Monday, September 30, 2019. Today, we celebrate not only the Birthday of the World and the beginning of a new Lunar Jewish year, but the 12th anniversary of the start of Rosh Chodesh Cleveland. We are glad to continue our tradition yet another year, in the company of friends, the trees, the lakes, and the birds.
While it is still mild and warm in the Great Lakes, our minds are turning to fall. Summer’s greens are darkening and yellowing, a few early leaves are falling, and the cicadas are humming. In the Middle East of course, in ancient times as now, it’s still hot, and yet, it is the time of ripe fruits – grapes, figs, pomegranates, and olives – while the time of rain is beginning, soon to cool the soil and ready it for planting. In two weeks, at the full moon, we will celebrate with gratitude the season’s harvest in our sukkahs, with cedar boughs over our heads. (and in the Midwest, corn stalks!)
For now though, we focus on the work of the coming week, the ten days of introspection between Rosh Hashanah and Yom Kippur. This morning we blew the shofar, the ancient ram’s horn, and woke ourselves to a New Year, and to the truths of our faults, our frailty, our futile (it seems) attempts to be better people than the year before. Judaism, however, makes the radical statement that change is not only inevitable – we are partners in it. We are all innately holy, and so we can change ourselves, with intention, and with daily attention to removing the obstacles that might obscure our holiness[1]. And so the annual cycle of transformation begins – what is required is that we face our true selves, envision a changed future, and make a daily plan for getting there.

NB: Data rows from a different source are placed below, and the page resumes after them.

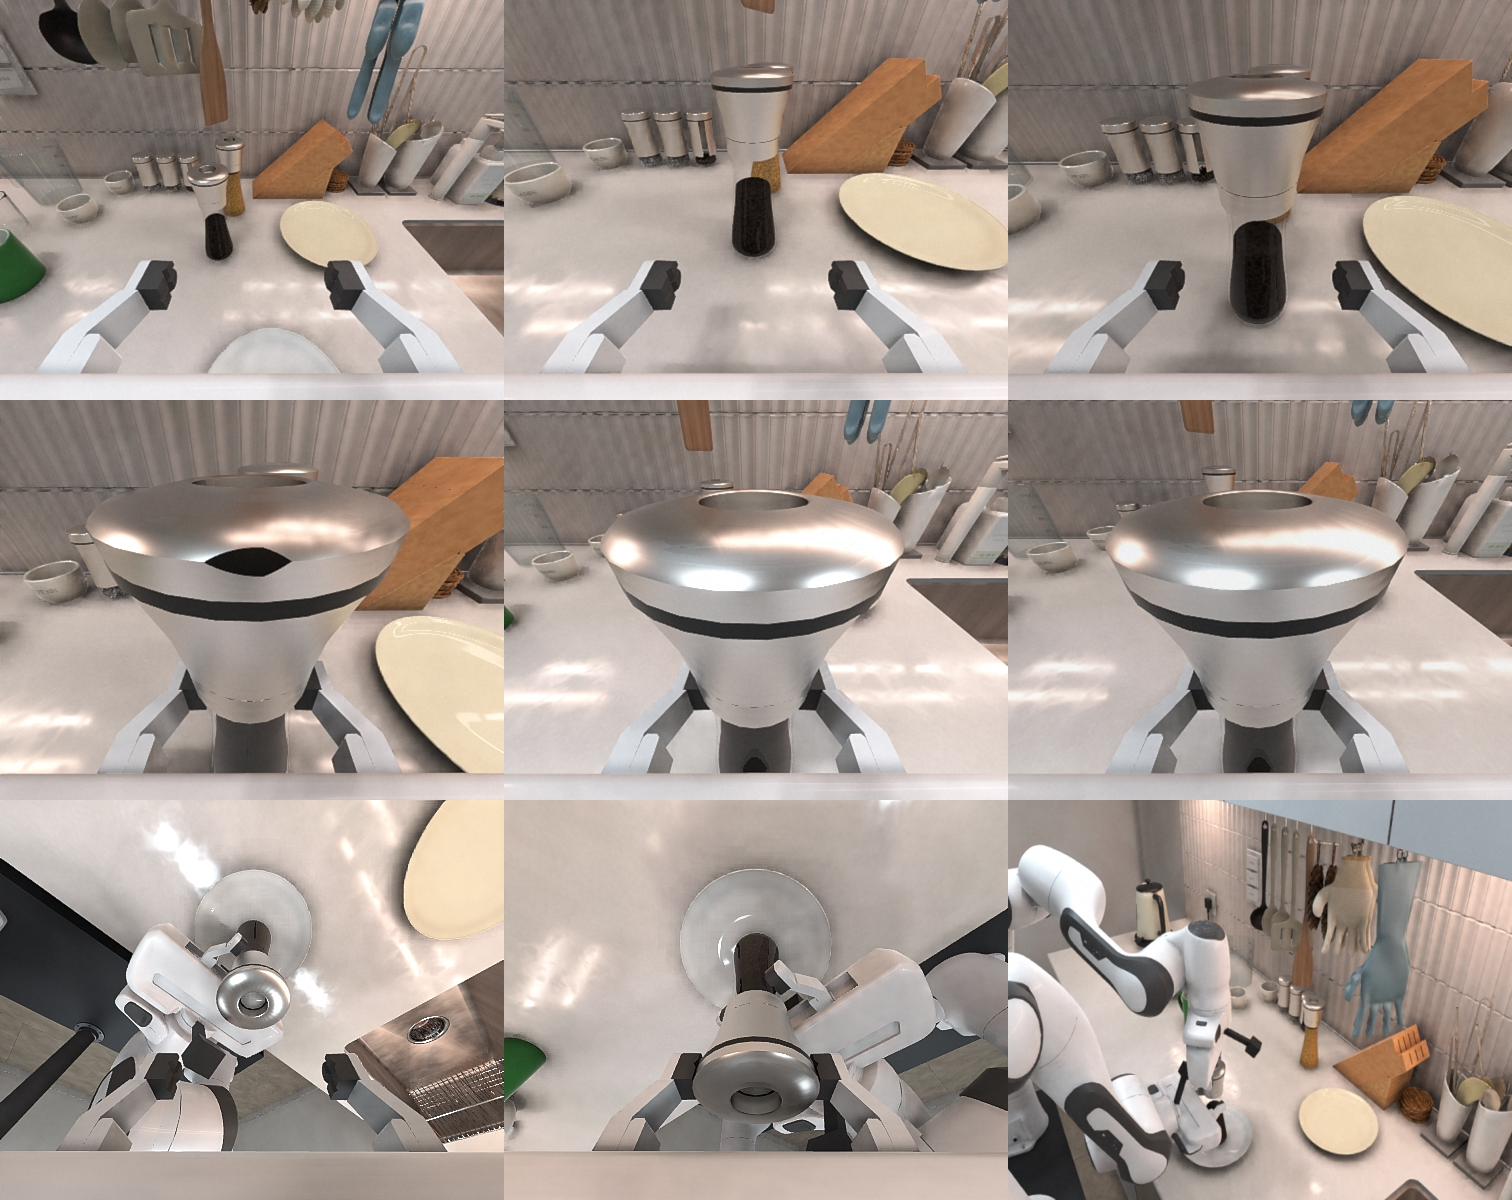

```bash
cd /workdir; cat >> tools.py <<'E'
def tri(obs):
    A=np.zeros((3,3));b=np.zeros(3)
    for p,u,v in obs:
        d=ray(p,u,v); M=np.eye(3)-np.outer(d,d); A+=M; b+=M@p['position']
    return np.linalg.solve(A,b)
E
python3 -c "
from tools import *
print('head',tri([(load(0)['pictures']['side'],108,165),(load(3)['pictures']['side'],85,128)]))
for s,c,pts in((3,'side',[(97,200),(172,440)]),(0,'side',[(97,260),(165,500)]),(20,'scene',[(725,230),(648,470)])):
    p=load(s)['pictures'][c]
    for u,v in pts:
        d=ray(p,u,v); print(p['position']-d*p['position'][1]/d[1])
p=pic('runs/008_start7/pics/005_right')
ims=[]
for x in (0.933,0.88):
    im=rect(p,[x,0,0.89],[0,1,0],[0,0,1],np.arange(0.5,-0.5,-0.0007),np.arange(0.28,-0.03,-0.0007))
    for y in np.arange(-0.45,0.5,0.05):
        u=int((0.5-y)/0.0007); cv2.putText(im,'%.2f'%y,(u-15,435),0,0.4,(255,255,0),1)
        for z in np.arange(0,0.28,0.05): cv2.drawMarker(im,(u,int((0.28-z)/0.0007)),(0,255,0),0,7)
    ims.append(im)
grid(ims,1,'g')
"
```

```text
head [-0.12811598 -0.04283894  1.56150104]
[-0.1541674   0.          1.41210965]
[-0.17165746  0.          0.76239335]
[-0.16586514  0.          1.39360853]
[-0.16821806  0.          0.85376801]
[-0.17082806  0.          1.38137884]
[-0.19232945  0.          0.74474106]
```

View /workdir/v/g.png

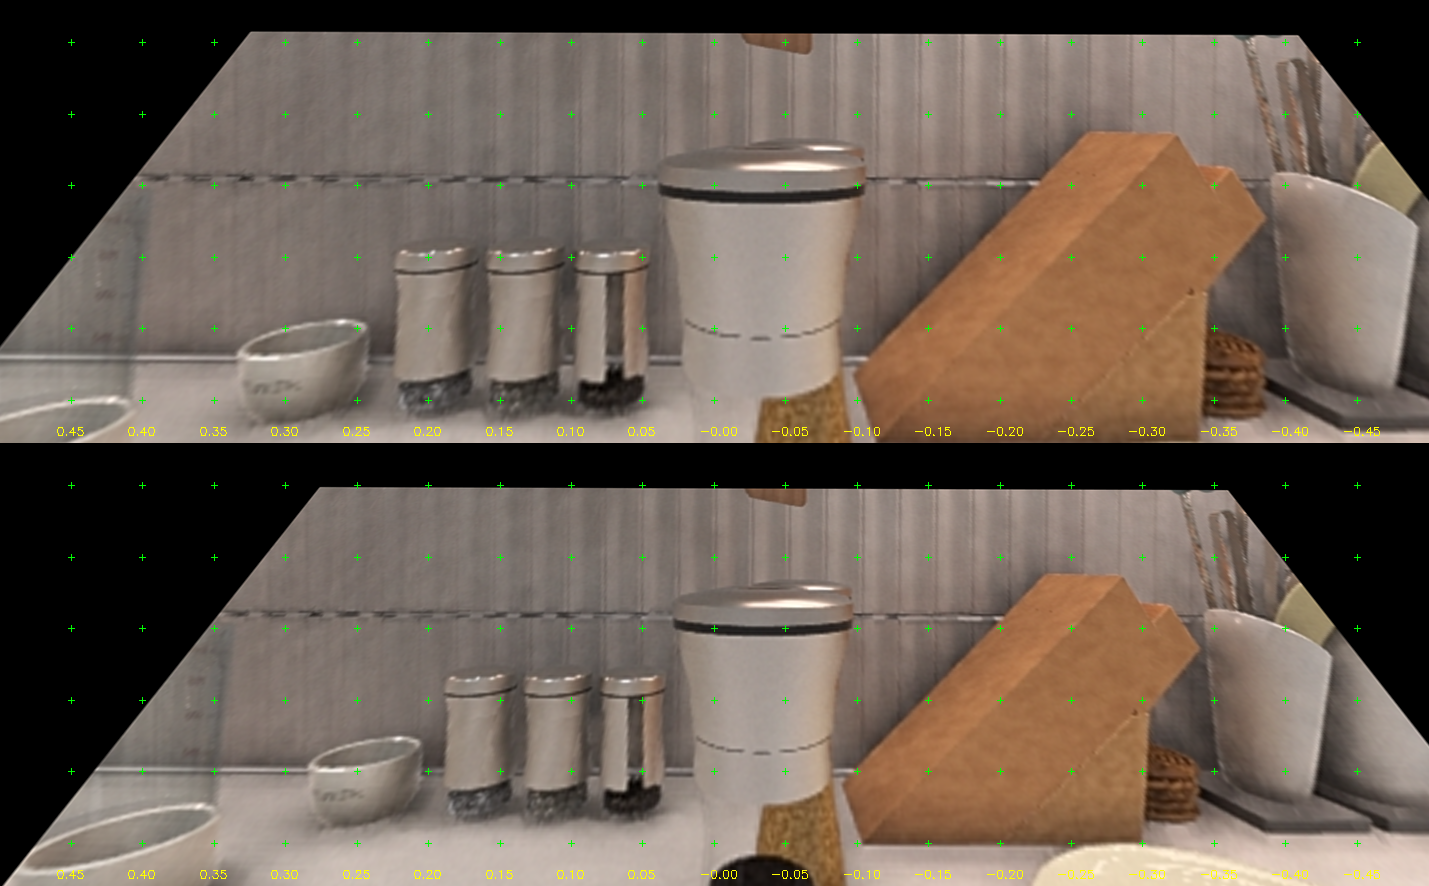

Some of us may be entering the holidays deeply feeling the pull of the divine, ready for transformation; others may wonder if it will ever come; yet others may be so caught up in a continuing whirlwind of change that the spiritual seems far away. Whatever our situation or frame of mind, the trees, lakes, and birds remind us that we are holy in our essence, held in the arms of the divine world, beneath the shelter of its wings, among our friends and our families. L’Shanah Tovah, a good, sweet and wonderful year! — Kirby
[1] Alan Morinis, Every Day, Holy Day. Boston and London: Trumpeter, 2010.